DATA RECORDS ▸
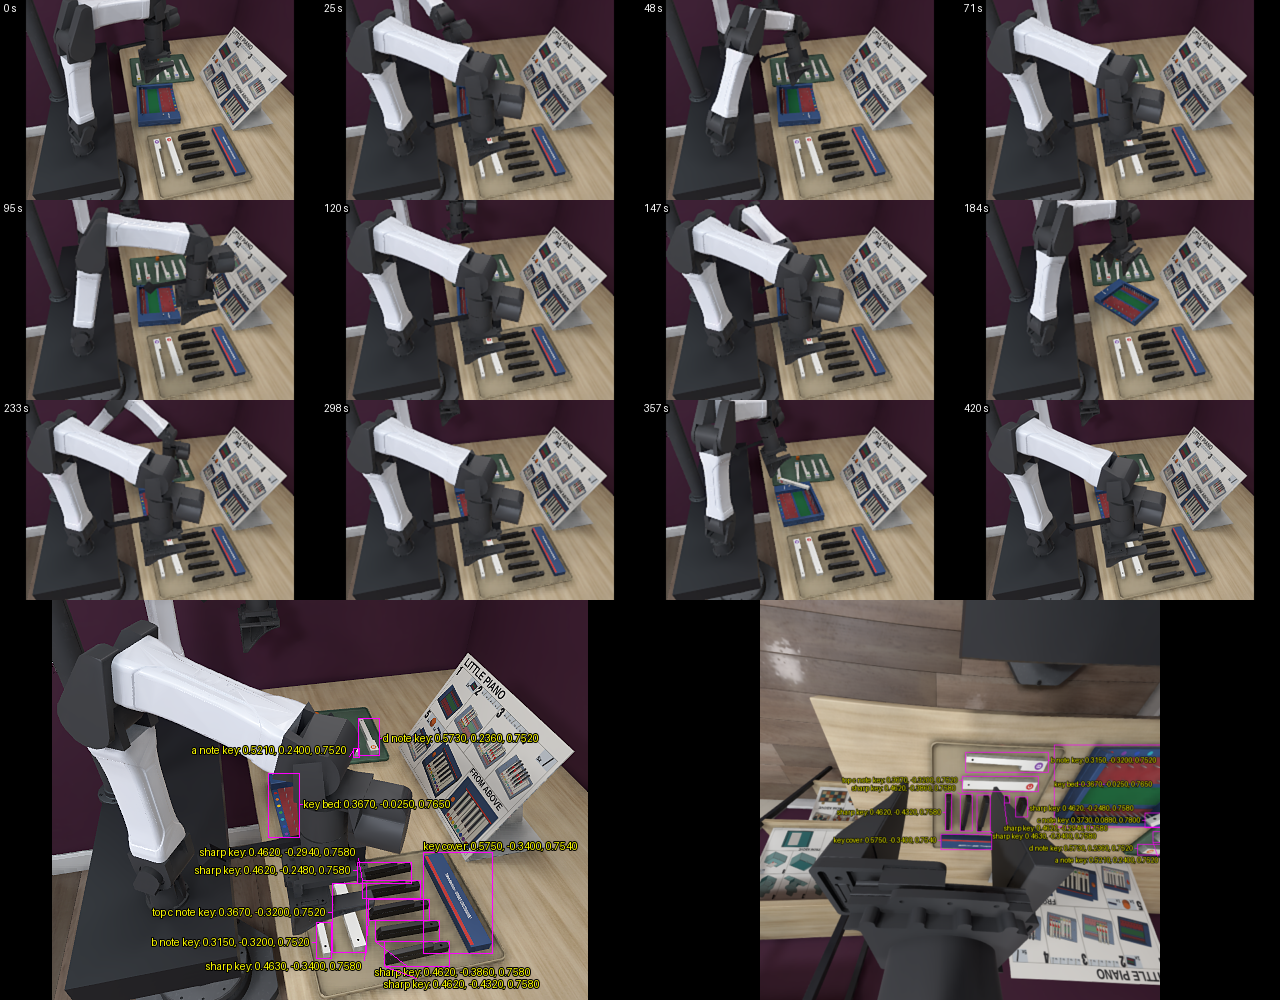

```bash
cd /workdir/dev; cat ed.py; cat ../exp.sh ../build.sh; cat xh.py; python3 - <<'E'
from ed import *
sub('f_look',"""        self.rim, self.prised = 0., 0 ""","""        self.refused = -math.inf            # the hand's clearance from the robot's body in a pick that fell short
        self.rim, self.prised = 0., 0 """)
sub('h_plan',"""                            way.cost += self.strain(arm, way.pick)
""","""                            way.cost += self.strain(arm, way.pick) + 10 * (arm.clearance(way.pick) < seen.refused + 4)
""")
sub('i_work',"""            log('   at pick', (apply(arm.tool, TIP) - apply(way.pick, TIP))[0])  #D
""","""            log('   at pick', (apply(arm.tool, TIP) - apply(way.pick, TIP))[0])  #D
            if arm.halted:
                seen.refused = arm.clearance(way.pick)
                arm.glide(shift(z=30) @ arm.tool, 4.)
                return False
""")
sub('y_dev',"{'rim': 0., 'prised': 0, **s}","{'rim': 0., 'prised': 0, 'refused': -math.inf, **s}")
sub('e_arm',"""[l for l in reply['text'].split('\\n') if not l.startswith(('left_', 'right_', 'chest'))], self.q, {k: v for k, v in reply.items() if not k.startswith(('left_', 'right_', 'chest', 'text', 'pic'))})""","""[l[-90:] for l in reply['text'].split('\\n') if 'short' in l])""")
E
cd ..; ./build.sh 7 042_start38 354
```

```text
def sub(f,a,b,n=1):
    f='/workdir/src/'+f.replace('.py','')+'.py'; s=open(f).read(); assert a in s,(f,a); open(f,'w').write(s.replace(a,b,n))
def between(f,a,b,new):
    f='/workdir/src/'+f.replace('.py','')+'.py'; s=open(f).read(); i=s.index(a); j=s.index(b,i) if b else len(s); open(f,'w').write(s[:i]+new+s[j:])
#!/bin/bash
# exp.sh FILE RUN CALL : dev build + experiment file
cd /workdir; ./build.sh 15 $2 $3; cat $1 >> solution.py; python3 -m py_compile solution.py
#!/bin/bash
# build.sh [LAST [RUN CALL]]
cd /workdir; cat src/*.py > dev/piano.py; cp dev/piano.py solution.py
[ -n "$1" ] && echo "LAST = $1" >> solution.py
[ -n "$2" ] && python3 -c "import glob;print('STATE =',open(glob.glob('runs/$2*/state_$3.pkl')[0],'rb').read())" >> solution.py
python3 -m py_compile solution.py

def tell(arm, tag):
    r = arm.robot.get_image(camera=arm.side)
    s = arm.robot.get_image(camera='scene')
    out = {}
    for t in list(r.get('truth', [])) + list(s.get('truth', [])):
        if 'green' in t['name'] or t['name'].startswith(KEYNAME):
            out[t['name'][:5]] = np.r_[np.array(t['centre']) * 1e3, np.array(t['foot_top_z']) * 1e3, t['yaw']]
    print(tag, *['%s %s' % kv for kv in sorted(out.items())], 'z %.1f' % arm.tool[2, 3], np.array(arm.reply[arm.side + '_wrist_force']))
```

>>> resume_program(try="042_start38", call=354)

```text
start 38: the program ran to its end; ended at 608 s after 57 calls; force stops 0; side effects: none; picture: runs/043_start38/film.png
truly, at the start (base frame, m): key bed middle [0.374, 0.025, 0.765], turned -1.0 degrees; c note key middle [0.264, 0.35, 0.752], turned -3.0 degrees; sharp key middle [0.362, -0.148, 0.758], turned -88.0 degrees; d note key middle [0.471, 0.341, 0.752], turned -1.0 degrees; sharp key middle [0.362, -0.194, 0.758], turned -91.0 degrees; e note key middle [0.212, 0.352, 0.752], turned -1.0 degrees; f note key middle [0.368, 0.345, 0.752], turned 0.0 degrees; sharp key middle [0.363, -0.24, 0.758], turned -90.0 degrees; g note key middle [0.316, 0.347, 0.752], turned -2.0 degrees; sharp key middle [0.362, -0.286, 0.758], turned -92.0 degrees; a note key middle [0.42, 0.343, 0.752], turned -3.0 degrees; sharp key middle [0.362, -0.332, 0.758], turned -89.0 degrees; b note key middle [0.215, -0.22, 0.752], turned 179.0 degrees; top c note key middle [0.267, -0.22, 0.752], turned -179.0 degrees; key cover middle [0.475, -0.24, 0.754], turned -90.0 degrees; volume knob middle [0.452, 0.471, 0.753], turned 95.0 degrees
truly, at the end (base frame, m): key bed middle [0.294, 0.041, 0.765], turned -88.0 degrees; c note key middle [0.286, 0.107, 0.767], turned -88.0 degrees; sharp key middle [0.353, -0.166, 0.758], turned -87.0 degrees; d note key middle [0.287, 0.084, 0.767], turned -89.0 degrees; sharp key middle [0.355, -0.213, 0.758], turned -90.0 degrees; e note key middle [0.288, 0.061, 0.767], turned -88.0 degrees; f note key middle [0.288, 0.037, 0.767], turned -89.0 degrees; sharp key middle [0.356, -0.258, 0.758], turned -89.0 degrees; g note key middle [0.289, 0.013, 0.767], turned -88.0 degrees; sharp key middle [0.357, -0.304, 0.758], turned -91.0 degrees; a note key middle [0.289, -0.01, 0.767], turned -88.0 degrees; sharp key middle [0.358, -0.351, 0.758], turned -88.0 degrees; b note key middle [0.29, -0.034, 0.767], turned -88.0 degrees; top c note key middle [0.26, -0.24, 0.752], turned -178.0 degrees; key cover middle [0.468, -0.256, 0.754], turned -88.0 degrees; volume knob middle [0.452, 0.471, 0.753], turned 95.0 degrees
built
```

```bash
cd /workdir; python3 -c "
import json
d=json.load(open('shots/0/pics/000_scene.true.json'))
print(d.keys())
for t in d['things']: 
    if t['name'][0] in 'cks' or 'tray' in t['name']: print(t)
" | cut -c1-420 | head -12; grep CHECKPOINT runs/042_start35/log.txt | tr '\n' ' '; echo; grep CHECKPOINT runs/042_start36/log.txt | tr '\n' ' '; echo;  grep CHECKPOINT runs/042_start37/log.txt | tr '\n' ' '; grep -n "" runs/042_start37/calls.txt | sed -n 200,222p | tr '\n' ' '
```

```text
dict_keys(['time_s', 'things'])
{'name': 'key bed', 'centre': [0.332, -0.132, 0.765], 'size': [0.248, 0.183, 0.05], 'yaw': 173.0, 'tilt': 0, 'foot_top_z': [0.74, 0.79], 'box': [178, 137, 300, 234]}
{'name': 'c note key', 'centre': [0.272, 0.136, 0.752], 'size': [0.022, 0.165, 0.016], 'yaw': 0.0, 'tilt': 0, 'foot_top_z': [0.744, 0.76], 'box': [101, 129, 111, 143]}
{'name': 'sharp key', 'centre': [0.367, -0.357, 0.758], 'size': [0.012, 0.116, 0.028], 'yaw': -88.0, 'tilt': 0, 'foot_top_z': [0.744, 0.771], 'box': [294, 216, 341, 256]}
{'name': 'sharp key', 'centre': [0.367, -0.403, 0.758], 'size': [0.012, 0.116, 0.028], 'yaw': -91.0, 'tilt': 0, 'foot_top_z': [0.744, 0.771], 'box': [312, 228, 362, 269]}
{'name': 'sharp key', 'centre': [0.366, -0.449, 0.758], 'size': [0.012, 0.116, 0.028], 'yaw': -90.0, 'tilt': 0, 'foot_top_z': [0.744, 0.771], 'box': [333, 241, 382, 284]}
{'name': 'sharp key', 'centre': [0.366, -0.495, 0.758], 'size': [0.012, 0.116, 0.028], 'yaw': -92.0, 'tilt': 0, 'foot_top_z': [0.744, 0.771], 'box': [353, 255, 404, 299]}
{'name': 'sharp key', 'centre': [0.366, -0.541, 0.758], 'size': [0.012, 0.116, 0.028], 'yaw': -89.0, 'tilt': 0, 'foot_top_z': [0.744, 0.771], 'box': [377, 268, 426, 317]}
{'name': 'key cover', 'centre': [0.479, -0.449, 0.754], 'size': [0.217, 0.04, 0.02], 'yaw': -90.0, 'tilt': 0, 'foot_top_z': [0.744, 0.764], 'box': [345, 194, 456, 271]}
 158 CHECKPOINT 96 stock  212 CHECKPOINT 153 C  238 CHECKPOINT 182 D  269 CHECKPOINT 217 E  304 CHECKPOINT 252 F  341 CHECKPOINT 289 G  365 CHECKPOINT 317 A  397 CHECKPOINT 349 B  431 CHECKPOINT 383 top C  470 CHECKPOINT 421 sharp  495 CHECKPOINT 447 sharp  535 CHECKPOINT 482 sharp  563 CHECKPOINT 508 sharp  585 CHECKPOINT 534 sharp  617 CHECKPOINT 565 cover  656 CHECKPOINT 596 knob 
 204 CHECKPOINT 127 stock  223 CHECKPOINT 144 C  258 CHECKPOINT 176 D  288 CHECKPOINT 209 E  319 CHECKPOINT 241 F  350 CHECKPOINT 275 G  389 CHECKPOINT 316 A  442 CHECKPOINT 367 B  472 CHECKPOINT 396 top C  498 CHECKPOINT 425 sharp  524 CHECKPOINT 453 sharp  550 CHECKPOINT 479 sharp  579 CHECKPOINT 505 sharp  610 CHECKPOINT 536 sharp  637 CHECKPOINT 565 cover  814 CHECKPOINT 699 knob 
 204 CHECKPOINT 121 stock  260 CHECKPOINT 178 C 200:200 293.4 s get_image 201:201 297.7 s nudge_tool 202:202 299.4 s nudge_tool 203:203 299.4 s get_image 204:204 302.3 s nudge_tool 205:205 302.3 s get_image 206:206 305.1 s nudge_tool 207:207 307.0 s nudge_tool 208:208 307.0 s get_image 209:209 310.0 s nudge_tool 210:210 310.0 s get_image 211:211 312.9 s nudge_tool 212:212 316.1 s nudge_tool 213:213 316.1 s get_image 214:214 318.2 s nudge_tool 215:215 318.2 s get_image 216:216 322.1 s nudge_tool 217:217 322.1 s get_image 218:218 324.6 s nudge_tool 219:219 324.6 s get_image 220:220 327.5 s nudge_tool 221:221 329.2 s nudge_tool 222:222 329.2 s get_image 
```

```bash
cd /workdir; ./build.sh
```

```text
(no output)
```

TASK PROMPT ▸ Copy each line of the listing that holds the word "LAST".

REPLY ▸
# build.sh [LAST [RUN CALL]]
[ -n "$1" ] && echo "LAST = $1" >> solution.py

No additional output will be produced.